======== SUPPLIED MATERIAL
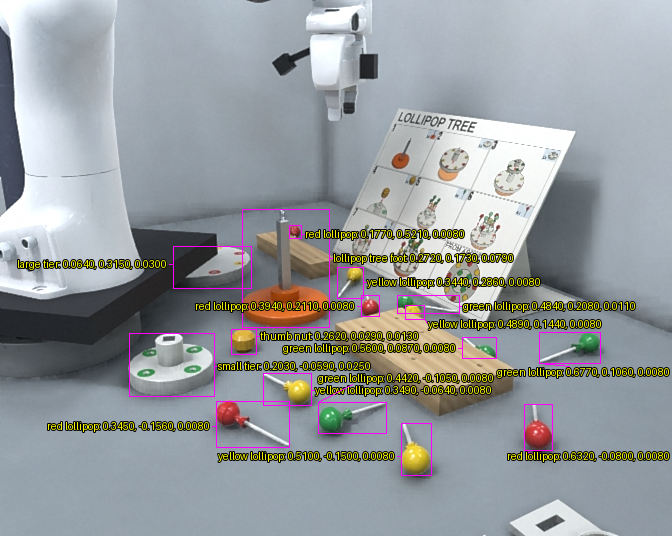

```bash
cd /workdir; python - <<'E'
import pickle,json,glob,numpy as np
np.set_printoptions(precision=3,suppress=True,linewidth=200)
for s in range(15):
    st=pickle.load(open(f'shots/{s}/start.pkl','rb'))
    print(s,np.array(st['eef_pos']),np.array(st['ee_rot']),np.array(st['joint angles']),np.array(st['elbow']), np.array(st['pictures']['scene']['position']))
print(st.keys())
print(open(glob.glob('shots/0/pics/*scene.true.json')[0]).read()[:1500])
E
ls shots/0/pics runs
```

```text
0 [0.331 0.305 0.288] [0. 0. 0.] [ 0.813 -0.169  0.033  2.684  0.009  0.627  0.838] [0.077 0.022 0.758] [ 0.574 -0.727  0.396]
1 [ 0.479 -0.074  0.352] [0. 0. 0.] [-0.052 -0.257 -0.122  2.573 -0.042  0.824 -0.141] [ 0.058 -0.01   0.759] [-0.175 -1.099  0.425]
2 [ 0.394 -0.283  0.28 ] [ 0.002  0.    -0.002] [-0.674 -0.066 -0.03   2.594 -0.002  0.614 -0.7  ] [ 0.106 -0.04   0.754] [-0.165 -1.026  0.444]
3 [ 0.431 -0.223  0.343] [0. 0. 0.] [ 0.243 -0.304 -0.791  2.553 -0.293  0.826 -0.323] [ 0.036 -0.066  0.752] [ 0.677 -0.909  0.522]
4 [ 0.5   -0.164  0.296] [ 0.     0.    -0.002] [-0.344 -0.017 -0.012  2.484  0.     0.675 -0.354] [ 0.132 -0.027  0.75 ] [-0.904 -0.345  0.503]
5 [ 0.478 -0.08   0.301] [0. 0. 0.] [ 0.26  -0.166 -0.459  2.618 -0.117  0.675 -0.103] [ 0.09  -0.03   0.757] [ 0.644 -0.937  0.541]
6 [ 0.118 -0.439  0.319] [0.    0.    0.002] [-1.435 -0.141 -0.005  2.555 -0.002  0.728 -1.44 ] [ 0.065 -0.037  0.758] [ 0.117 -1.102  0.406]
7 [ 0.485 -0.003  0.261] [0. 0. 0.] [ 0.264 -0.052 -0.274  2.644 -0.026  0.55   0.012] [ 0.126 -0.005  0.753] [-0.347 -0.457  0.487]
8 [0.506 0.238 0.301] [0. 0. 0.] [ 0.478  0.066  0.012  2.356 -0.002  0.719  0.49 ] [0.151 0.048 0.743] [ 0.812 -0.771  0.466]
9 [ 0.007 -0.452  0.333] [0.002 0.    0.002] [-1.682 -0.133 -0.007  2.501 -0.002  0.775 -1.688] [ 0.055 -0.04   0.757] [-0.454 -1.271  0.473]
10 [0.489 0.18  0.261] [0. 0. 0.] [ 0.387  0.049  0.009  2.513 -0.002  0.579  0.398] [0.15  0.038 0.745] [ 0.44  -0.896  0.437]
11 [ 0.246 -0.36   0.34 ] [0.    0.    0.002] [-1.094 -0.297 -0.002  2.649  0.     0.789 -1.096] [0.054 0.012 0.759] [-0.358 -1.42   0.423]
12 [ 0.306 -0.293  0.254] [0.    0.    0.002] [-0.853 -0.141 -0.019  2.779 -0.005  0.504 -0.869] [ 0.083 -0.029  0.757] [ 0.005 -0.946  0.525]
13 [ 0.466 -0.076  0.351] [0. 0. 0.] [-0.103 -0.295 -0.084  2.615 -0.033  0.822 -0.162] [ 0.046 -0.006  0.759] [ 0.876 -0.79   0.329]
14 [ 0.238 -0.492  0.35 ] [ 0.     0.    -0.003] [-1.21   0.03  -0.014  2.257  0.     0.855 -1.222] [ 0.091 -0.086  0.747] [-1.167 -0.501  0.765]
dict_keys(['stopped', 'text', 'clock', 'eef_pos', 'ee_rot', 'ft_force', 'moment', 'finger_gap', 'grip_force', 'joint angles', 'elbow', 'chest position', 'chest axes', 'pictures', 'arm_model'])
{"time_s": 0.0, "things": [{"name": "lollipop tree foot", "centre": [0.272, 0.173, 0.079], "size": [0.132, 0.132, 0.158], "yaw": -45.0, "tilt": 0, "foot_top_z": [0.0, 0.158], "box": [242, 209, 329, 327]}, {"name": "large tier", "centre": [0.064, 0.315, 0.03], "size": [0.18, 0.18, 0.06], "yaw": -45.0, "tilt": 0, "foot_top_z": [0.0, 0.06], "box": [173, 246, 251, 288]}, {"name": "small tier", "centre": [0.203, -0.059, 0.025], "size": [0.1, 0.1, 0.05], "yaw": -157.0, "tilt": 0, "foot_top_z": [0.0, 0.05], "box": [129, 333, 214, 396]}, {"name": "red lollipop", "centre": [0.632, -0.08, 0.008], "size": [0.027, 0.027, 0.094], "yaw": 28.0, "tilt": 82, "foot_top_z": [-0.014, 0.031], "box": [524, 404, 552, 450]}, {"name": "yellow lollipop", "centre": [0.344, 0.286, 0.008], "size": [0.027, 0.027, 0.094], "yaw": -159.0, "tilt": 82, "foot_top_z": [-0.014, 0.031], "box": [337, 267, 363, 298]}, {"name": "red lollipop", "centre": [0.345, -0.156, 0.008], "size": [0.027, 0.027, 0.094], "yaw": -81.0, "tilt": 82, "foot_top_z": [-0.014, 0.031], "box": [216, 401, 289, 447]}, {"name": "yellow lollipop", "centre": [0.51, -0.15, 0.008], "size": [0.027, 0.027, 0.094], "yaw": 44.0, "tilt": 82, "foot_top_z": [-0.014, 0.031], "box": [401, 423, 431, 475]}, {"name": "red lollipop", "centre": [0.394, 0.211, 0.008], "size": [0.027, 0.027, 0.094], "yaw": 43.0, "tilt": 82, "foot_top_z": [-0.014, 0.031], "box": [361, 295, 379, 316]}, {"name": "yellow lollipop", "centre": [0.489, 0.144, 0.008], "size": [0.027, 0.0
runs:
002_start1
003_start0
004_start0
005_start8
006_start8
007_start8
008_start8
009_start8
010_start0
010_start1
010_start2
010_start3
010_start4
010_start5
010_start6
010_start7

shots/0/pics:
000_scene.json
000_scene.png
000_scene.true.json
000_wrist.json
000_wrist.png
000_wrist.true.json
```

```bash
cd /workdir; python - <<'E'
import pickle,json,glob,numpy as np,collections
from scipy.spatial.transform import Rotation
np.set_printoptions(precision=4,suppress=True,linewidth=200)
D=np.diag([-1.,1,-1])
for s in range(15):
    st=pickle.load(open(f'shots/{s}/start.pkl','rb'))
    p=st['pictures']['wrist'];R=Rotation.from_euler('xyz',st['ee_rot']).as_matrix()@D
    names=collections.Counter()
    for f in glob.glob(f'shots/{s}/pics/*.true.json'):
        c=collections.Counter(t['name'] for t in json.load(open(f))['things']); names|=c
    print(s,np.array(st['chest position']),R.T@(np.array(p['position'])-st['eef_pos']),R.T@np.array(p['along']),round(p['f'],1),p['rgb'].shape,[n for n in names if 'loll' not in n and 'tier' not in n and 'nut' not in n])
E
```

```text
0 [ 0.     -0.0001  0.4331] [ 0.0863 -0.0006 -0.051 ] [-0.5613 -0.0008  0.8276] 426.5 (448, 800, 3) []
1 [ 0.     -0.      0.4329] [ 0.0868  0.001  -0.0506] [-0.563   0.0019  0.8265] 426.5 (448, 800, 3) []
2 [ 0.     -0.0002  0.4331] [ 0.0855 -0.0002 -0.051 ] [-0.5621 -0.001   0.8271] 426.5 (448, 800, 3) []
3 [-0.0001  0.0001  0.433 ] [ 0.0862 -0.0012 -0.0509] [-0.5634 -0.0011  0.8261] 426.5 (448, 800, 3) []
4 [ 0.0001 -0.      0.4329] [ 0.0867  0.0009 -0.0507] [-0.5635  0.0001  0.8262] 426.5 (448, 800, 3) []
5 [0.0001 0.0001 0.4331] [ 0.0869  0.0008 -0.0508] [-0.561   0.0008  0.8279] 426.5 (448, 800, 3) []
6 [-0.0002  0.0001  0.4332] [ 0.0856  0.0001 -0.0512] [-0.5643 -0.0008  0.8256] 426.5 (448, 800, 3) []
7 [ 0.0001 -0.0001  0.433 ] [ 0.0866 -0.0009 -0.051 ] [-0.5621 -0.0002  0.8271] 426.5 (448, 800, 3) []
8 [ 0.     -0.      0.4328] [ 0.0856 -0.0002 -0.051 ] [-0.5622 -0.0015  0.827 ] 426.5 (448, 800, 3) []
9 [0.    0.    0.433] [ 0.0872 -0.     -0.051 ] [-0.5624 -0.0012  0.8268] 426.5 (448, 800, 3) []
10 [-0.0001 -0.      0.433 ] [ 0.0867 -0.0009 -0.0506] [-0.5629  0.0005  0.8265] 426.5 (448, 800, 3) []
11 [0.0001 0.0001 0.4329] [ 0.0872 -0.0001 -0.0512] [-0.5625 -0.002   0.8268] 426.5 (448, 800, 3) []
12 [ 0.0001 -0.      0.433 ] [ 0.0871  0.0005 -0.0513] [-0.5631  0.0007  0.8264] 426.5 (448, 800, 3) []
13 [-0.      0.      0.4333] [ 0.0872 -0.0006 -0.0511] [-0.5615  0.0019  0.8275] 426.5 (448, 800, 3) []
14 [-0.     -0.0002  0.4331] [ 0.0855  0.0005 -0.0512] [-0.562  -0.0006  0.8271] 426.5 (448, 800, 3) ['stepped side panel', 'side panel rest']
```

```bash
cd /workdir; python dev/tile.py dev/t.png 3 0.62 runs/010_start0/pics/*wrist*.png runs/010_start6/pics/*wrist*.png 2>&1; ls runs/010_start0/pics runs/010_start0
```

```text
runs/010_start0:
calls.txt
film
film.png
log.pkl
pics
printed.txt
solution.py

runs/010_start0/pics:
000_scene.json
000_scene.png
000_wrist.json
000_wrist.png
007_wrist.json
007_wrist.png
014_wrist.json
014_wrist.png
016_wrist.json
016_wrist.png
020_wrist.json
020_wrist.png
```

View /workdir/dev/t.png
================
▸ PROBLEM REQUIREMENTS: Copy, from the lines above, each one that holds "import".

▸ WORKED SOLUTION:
import pickle,json,glob,numpy as np
import pickle,json,glob,numpy as np,collections
from scipy.spatial.transform import Rotation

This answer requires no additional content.